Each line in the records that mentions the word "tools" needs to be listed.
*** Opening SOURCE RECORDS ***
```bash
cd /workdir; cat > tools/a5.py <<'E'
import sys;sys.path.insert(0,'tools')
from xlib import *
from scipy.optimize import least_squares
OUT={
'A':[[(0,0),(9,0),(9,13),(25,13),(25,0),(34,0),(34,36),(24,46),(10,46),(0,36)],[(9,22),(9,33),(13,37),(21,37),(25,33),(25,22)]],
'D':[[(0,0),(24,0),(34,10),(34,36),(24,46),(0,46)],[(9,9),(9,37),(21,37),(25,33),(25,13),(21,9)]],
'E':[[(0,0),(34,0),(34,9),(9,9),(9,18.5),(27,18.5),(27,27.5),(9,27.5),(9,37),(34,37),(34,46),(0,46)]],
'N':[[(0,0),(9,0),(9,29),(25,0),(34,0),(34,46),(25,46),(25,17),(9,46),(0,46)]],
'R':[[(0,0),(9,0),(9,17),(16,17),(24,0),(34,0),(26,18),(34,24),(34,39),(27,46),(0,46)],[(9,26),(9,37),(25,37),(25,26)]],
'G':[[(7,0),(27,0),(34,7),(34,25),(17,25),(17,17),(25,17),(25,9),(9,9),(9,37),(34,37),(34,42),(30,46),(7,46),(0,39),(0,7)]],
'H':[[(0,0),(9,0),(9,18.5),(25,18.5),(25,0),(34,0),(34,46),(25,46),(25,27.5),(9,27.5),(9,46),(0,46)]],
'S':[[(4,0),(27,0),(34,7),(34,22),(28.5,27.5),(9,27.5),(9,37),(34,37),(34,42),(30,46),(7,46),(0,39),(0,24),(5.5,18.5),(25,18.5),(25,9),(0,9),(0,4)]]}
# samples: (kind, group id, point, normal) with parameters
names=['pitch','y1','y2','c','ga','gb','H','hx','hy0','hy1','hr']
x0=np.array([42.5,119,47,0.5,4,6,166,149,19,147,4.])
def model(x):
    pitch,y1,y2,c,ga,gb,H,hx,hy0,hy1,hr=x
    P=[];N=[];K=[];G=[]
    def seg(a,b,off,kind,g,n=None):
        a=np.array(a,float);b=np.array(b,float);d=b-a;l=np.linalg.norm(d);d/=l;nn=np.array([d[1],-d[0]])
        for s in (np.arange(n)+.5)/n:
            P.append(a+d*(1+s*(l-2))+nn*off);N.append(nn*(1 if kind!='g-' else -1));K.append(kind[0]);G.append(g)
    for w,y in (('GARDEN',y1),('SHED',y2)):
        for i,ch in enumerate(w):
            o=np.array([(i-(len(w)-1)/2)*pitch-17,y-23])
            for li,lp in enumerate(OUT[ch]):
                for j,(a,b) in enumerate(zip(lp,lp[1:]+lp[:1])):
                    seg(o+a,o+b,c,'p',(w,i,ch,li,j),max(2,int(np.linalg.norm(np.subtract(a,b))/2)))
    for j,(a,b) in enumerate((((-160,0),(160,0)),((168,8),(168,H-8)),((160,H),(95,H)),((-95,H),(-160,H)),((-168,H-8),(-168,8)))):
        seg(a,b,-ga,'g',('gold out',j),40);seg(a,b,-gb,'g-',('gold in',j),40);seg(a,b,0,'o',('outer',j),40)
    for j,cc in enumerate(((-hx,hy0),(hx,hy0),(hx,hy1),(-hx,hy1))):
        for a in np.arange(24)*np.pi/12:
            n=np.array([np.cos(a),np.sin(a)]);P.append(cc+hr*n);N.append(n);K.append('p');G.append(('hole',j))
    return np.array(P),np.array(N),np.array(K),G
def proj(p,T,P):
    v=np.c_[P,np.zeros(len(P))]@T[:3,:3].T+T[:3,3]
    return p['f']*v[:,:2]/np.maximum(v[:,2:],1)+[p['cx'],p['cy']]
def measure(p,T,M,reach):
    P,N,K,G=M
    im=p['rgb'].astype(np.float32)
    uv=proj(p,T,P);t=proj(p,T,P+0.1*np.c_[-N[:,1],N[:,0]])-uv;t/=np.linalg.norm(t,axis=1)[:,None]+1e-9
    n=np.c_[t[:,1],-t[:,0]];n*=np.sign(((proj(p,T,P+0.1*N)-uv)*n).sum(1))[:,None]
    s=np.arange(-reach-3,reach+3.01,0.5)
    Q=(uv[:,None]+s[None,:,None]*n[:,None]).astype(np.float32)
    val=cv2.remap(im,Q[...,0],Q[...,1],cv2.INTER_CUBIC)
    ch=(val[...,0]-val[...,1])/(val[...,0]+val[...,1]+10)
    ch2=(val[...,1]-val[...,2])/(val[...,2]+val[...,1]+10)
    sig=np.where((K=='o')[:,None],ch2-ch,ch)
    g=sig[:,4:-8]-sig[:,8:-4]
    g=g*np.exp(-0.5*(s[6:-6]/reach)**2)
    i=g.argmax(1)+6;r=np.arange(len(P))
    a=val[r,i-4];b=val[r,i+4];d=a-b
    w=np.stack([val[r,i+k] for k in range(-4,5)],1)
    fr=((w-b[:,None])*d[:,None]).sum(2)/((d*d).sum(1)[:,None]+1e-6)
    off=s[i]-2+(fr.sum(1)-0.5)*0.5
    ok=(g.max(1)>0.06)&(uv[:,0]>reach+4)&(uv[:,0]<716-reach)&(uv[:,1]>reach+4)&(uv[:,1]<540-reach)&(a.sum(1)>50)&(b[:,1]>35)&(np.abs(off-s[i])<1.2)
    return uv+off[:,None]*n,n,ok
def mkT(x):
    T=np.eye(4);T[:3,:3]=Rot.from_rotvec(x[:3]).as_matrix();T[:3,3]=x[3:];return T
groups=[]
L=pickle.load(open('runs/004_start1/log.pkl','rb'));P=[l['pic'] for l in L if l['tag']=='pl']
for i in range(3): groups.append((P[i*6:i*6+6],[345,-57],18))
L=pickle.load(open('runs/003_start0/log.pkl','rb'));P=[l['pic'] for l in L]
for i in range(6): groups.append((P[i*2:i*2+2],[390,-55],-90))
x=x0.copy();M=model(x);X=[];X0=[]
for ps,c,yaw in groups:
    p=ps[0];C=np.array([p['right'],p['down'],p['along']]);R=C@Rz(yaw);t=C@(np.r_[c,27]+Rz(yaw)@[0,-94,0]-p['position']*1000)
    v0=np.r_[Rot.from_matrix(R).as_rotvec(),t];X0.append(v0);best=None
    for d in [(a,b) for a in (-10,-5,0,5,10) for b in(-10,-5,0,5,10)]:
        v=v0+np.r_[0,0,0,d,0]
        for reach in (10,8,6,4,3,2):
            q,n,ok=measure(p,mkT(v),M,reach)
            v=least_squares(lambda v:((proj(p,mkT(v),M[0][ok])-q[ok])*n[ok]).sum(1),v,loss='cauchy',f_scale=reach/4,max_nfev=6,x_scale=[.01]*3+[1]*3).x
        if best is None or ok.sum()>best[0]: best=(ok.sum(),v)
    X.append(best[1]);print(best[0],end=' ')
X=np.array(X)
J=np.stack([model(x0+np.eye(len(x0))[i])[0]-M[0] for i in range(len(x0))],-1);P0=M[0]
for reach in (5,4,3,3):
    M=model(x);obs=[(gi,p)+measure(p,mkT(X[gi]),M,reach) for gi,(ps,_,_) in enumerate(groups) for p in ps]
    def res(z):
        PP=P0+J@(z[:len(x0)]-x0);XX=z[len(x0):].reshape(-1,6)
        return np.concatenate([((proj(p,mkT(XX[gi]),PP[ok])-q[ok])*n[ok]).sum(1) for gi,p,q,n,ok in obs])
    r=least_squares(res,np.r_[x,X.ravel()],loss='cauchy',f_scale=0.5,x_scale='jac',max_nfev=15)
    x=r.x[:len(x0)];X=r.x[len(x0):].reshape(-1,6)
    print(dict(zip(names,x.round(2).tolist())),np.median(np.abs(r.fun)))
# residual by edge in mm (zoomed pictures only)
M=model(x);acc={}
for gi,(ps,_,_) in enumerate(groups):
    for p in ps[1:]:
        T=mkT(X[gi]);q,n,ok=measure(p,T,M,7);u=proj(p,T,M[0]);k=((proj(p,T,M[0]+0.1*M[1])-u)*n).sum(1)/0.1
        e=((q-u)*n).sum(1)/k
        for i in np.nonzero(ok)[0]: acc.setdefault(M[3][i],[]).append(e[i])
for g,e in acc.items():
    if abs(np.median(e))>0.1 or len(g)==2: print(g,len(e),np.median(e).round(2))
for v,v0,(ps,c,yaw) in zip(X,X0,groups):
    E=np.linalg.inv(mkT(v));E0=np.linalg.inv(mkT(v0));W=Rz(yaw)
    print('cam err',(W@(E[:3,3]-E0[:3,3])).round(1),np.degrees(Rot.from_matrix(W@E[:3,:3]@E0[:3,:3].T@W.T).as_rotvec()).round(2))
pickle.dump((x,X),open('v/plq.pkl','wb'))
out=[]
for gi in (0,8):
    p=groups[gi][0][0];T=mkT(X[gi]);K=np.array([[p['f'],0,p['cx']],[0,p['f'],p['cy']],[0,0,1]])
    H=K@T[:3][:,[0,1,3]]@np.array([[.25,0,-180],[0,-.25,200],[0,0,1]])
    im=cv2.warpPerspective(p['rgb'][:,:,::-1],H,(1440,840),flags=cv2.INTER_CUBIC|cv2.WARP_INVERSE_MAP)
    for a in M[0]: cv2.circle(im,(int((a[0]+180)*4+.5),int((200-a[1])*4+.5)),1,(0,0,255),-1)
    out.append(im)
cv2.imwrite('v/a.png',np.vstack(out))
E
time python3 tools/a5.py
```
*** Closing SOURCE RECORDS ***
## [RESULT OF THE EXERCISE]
cd /workdir; cat > tools/a5.py <<'E'
import sys;sys.path.insert(0,'tools')
time python3 tools/a5.py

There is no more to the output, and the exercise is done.